Dès 2022, les États membres ont réussi à dépasser l’objectif de réduction de 15 % de leur consommation de gaz, atteignant une baisse de 19,3 %. Cette sobriété énergétique, encouragée par les prix élevés et une baisse de la production industrielle, a permis d’éviter les rationnements.

Mais réduire la consommation ne suffisait pas, il fallait également repenser la carte des fournisseurs.

Énergie : diversifier pour sécuriser ?

La volonté d’indépendance à l’énergie russe est régulièrement présentée par les autorités européennes comme une saine diversification des fournisseurs. Cependant, à bien y regarder, les dynamiques de ces dernières années laissent présager une concentration plus forte d’autres fournisseurs historiques.

Entre le deuxième trimestre 2024 et 2025, l’Union européenne a profondément modifié la structure de ses importations de gaz naturel, qu’il soit gazeux ou liquéfié. Dans les deux cas, on observe une nette diminution de la part de la Russie. Pour le gaz en état gazeux, sa contribution chute de 15,8 % à 7,8 %, tandis que pour le GNL, elle passe de 16,4 % à 12,9 %.

Cependant, la Russie n’a pas été remplacée par des nouveaux fournisseurs.

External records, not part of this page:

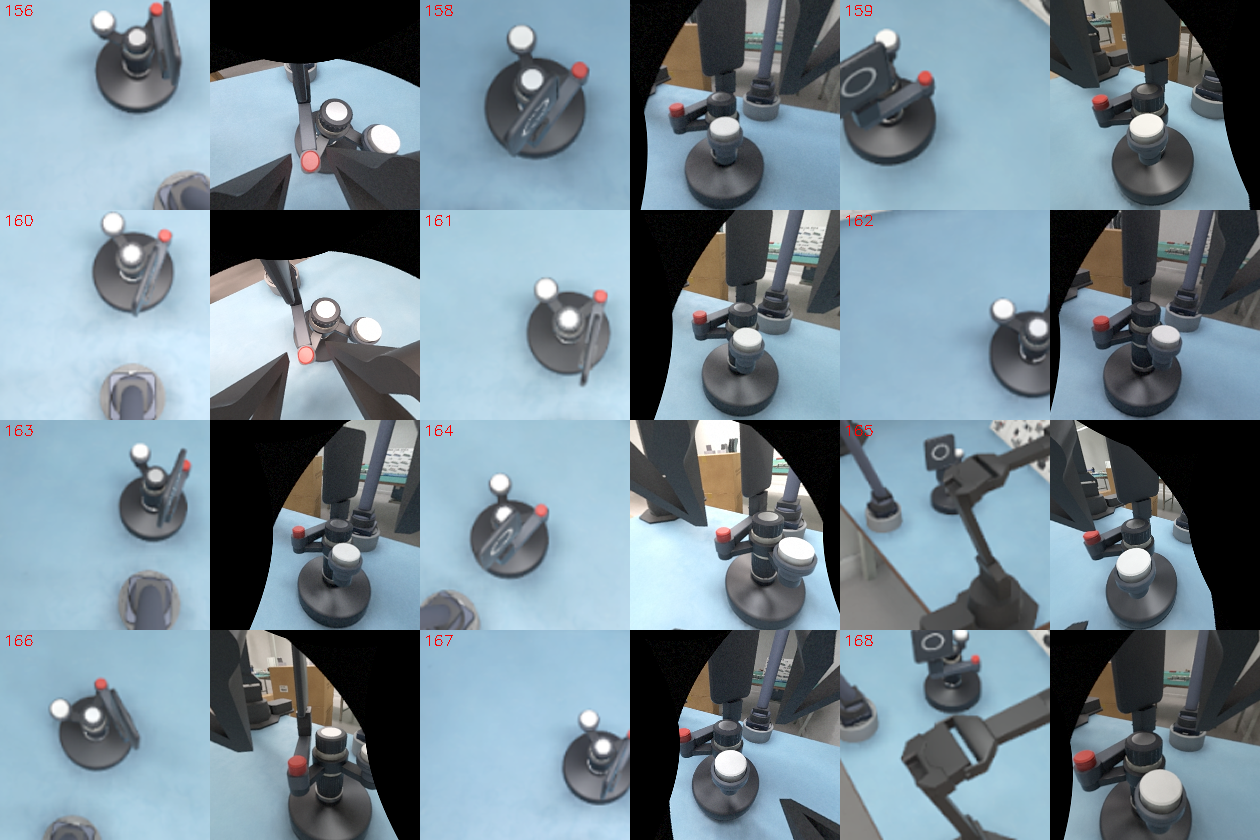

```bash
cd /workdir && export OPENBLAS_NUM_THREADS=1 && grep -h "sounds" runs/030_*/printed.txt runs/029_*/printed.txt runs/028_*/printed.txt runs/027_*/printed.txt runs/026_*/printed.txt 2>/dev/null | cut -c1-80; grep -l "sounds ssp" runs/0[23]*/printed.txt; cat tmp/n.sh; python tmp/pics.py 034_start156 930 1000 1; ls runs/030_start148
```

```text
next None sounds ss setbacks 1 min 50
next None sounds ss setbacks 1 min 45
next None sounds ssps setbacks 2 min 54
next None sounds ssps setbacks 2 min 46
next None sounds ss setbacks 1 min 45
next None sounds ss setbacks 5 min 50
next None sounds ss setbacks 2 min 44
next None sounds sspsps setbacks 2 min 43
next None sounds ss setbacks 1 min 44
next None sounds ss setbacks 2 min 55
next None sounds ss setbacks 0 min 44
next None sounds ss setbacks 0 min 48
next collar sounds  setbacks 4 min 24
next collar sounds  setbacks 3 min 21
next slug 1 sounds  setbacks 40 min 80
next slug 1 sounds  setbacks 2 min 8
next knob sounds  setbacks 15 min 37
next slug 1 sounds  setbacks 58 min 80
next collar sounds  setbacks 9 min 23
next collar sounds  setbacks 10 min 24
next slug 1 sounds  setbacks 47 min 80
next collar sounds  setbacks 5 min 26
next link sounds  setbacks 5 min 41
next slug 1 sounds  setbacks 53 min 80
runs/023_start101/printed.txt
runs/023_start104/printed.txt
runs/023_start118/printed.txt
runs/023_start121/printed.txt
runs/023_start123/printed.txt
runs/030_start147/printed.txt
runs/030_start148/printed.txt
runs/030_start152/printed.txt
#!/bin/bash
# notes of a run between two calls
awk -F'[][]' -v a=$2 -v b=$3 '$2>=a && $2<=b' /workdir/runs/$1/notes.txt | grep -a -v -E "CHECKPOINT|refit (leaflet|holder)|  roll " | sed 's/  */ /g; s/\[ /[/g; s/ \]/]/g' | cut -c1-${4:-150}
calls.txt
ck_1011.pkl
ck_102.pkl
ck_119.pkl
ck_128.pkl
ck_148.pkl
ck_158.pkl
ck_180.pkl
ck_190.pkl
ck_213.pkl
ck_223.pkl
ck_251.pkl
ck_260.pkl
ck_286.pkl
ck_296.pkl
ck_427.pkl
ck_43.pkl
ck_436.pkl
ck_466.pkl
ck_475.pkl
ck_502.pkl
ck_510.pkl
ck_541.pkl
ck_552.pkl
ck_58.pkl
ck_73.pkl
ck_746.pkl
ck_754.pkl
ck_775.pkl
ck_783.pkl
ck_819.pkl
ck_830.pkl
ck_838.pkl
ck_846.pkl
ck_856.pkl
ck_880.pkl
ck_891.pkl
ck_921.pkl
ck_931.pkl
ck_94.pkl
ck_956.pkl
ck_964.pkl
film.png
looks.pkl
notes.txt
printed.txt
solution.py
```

Pour le gaz de gazoduc, la Norvège, qui représentait 43,6 % des importations, en représente maintenant plus de la moitié. Pour le GNL, la part des États-Unis a augmenté de presque 10 points, pour atteindre 60 % !

Importations de gaz en Europe

Ces partenaires sont probablement plus fiables et plus stables que la Russie, avec qui les tensions géopolitiques sont nombreuses. Il n’en reste pas moins que la stratégie de diversification revêt des airs de dépendance énergétique croissante envers des fournisseurs clefs.

Le deal commercial avec les États-Unis, qui acte une importation massive d’énergie américaine, renforcera probablement ce lien, toujours plus fort, avec tous les avantages et risques qu’il engendre.